I think it is wonderful that openSUSE people have their own annual event in Asia, and I proud to have an opportunity to help them.

LibreOffice is a quite different from linux distro like openSUSE because it is a consumer product; most users aren't tech people nor computer geeks and they use it with their own languages only (yes, it is one of LibreOffice projects' goal to use it with our mother tongue), however, I believe that we, Asian LibreOffice people, might have something to collaborate even we use different languages.

So, please mark October 21 and 22 on your calendar to come, and prepare to submit nice LibreOffice talks. CfP will be published soon, then I will share here.

See you in Tokyo!

NOTE: Just a copy & paste article from Facebook post.  Sorry!

Saturday, March 18, 2017

LibreOffice Kaigi 2016.12 Videos

Time is passing too fast.  And I'm sorry not to mention here that LibreOffice Japanese community had published presentation videos at LibreOffice Kaigi 2016.12.

You can enjoy Mr. Franklin Weng's awesome keynote "LibreOffice/ODF Migration in Taiwan."

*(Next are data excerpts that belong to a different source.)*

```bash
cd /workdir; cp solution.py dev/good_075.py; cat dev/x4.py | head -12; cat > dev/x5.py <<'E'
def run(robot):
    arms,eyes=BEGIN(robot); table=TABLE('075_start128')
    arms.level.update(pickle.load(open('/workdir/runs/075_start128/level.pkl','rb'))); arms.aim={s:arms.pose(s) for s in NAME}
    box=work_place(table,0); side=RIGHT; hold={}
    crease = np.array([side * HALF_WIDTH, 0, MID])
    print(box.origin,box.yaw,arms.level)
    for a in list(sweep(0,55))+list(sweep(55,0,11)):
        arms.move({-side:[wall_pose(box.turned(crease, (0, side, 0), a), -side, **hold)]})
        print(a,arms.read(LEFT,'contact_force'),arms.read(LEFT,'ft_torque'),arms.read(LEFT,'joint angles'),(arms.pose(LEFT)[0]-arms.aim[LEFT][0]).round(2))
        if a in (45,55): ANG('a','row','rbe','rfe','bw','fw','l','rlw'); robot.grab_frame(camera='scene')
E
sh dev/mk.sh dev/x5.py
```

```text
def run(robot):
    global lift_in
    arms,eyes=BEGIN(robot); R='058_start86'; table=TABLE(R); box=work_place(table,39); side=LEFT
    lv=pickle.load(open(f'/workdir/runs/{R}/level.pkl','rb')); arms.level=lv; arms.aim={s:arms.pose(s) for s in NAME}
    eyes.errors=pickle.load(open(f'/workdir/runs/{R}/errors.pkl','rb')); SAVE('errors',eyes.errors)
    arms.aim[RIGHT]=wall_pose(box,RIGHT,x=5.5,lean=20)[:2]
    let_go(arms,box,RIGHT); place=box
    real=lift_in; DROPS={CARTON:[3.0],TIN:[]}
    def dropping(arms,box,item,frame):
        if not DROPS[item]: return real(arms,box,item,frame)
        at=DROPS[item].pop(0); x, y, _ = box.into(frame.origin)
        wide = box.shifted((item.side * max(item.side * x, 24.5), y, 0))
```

Any other videos in the Kaigi have been published at "LibreOffice Kaigi 2016.12" playlist at YouTube.  This list is provided by LibreOffice Japanese Team (LibreOffice Japanese NLP) official channel.  The channel also provides videos at another event "LibreOffice mini Conference 2016 Osaka/Japan."

Every talks except the keynote has been in Japanese (because Kaigi is a "Japanese-local" event), but I hope you all enjoy the videos.